Owing to the minute sizes of nanostructures, even minor imperfection in the shape of the end of the nanostructures would result in large variations in the semiconducting properties.
Nanoribbon structure isolated from bulk crystal
In order to address this issue, researchers at the Institute for Functional Nanomaterials (IFN) have come up with a novel idea of looking at some natural structures and their lattices for a solution. The researchers considered antimony selenide and antimony sulphide crystals for the study. The results of their experiments were published in the journal Nanotechnology, which provided an in-depth analysis of the similarity in the atomic structure of the two substances. The structures were made up of nanoribbons 1 nm wide and 0.2 nm thick and were loosely bound to each other.

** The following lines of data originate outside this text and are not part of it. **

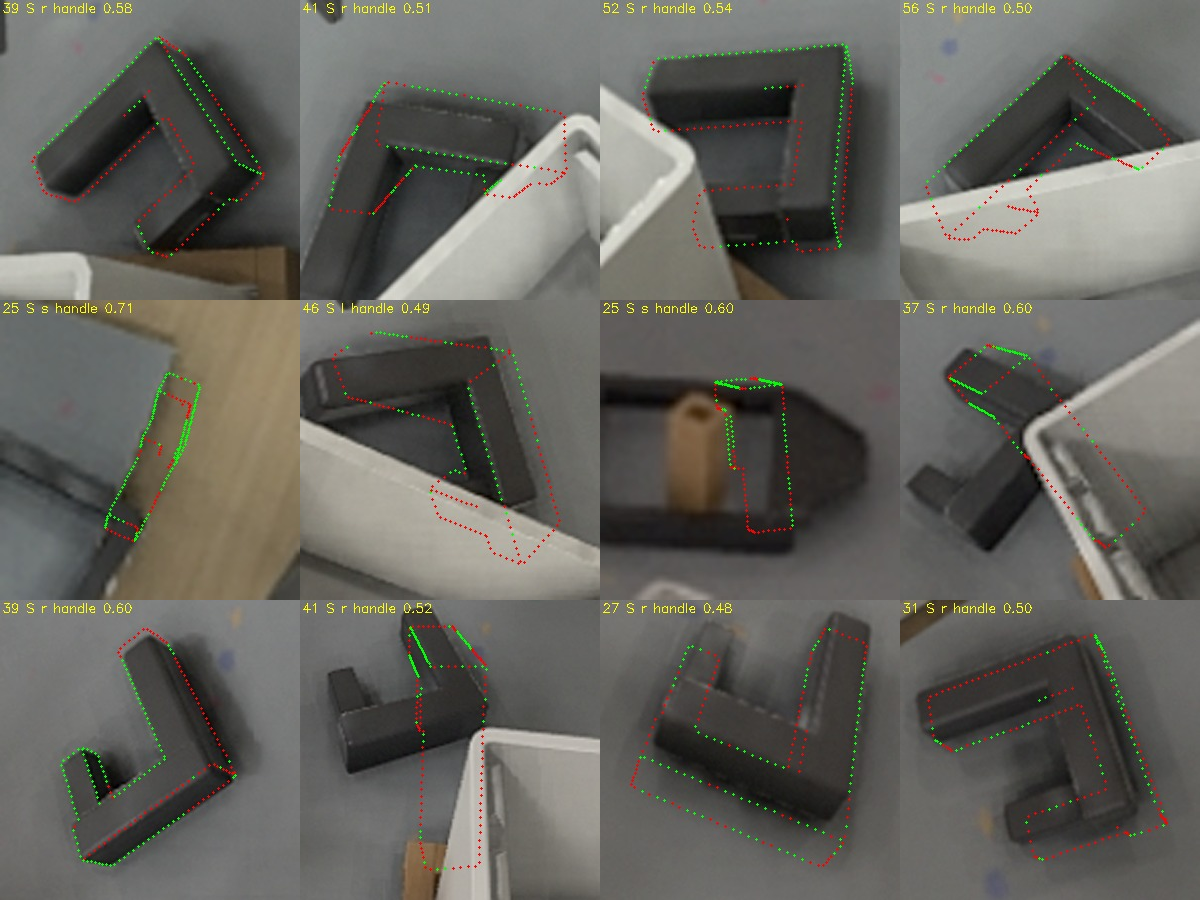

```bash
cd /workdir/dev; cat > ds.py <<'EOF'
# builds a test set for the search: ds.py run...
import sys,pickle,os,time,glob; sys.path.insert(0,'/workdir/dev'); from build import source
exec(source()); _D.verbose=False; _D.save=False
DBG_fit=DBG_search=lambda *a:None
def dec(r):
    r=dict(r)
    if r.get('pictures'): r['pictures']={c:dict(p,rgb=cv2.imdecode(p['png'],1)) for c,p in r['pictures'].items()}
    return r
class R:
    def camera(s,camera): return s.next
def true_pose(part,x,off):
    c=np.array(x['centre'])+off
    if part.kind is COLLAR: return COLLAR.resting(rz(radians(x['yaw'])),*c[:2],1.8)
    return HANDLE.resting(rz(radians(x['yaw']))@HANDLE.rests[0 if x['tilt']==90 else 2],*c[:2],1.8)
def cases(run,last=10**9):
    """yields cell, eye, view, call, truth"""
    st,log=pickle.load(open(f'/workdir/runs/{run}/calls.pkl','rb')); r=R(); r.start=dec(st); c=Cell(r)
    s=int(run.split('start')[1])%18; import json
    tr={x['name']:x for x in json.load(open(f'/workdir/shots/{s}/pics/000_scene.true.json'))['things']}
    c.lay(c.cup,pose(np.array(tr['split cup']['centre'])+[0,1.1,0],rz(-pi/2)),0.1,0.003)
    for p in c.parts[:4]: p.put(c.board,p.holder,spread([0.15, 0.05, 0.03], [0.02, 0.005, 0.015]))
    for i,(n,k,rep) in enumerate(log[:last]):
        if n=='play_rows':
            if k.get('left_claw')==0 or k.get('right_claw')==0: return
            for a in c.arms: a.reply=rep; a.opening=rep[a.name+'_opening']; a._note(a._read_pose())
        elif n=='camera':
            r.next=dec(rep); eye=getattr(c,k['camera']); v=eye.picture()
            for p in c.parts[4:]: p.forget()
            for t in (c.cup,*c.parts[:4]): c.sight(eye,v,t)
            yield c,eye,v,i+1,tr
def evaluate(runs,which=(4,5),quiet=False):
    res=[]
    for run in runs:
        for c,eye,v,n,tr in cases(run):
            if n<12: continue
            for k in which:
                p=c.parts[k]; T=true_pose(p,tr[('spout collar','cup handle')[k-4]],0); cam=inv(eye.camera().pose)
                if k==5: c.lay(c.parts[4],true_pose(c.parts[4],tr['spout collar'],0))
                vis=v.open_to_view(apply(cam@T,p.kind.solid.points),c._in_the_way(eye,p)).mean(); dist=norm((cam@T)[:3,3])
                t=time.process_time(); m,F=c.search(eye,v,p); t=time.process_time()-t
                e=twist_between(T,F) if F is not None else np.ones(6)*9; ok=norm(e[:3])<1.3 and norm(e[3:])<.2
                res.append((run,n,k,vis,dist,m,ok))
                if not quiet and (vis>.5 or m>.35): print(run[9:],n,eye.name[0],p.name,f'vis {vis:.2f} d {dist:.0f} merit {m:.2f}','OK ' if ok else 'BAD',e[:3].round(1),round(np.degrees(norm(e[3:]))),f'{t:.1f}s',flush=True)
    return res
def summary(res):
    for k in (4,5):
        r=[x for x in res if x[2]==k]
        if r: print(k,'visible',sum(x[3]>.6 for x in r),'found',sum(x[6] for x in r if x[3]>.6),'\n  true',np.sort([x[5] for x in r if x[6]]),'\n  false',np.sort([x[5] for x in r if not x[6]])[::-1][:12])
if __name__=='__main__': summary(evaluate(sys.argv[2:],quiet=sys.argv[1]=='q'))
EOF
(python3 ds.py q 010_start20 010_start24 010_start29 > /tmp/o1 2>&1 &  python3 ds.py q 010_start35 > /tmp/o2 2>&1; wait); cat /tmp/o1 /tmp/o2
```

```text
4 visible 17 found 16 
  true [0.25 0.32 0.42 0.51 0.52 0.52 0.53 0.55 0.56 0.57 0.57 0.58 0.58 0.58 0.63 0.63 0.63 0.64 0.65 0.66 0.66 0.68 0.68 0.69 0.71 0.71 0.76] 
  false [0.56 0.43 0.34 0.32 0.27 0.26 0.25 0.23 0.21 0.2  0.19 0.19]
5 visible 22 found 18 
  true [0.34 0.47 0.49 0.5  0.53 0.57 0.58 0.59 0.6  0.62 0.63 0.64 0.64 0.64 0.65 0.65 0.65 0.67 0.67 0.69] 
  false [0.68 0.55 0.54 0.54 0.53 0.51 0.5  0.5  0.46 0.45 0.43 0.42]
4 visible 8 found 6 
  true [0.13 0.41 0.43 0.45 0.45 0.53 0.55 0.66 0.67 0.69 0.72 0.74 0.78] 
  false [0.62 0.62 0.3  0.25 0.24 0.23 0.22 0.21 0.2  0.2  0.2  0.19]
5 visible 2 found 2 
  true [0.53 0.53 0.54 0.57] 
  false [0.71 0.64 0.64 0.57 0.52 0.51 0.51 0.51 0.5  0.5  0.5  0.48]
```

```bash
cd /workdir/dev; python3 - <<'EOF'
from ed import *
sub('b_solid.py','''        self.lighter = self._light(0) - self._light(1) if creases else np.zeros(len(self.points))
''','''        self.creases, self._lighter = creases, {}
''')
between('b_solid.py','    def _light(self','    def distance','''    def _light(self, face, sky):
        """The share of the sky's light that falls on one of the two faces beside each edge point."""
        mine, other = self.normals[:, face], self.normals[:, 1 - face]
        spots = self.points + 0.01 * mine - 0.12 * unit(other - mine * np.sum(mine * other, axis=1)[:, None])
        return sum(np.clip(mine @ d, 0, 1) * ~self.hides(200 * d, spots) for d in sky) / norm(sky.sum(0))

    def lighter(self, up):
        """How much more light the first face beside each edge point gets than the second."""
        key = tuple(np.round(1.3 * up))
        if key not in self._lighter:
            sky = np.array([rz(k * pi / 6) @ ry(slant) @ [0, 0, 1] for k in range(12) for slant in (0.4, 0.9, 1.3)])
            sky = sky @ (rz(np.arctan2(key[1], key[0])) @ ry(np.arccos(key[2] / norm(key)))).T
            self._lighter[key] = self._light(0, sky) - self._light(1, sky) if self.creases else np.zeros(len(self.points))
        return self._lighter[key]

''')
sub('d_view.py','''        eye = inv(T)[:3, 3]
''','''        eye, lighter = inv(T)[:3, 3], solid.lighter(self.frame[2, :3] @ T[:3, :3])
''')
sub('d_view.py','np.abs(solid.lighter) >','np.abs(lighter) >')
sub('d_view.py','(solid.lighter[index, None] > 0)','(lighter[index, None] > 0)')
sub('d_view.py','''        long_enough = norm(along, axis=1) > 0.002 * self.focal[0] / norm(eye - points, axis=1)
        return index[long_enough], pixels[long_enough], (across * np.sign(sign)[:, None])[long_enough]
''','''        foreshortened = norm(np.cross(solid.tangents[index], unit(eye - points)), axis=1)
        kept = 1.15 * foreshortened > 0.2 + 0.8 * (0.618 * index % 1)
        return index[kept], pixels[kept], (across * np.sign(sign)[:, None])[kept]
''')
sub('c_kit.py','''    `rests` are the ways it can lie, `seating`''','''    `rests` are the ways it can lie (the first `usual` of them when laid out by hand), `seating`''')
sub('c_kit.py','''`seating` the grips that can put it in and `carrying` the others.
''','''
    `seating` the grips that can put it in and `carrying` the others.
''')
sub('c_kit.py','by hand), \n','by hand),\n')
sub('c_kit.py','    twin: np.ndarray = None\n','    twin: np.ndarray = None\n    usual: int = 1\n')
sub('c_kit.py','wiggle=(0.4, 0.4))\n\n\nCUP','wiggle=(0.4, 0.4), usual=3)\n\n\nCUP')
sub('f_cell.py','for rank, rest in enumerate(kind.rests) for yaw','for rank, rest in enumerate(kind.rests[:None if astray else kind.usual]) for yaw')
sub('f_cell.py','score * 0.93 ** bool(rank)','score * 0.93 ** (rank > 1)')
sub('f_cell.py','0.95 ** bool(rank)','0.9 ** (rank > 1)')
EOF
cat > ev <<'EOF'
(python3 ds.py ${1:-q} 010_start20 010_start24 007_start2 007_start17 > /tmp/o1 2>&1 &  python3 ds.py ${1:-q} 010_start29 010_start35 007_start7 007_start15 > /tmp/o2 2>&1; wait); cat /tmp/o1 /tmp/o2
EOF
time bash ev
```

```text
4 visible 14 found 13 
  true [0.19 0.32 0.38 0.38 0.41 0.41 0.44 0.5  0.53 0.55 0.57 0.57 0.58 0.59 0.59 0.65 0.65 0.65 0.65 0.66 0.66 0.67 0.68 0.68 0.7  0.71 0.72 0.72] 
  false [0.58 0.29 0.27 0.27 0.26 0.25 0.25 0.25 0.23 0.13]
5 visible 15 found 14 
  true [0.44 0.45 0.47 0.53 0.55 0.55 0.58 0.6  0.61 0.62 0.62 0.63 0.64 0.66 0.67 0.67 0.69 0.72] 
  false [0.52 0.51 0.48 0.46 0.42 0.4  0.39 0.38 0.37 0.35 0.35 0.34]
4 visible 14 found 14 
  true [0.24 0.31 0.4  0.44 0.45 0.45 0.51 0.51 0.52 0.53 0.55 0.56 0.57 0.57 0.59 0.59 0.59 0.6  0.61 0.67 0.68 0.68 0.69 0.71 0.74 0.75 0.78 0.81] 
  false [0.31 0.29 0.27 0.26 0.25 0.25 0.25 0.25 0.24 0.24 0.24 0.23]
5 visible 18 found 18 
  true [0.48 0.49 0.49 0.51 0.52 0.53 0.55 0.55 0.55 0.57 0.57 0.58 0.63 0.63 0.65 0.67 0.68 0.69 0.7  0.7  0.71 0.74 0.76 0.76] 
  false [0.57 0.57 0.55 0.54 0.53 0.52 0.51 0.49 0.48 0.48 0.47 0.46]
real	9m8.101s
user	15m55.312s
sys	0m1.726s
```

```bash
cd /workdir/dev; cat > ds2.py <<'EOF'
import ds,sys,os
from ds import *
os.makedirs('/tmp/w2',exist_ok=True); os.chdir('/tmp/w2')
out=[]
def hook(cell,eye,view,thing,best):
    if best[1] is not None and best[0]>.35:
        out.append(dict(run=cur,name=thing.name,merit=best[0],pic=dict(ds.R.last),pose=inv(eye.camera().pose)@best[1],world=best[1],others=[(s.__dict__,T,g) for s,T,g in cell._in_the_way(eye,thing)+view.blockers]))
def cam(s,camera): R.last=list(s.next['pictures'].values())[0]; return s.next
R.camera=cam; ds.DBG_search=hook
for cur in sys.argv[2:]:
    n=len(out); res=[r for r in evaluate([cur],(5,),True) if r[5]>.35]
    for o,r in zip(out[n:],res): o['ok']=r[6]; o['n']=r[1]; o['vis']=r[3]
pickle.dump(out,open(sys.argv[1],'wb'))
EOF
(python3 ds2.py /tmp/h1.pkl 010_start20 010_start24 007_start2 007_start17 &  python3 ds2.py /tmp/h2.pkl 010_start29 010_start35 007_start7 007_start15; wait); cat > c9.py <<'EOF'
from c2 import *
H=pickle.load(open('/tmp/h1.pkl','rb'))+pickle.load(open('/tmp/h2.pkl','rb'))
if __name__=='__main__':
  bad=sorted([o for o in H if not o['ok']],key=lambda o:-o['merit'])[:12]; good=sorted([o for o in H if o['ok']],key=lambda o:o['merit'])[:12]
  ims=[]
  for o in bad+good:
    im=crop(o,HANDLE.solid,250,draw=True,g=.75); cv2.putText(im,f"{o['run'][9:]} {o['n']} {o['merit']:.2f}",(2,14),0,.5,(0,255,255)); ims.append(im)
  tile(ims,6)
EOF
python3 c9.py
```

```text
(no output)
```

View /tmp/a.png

The research team then isolated the ribbons and studied them in-detail and made calculations of their stability. The report concluded that the structure of the nanoribbons exhibited a nearly perfect surface as there were no dangling bonds present. The energy gap between the ribbons was well defined, the value for antimony selenide was 1.66 eV and for antimony sulphide it was 2.16 eV. The study also revealed that the two crystals could be interfaced to build ribbons that form a semiconducting heterostructure of perfect sub-10 nm. The valance band exhibited graded straddling type behaviour, whereas the conduction band presented an abrupt straddling type of behaviour. Hence, intrinsic electrons and holes migrate from antimony selenide to the interface giving rise to a modulated charge distribution which is in equilibrium along the length of the heterostructure.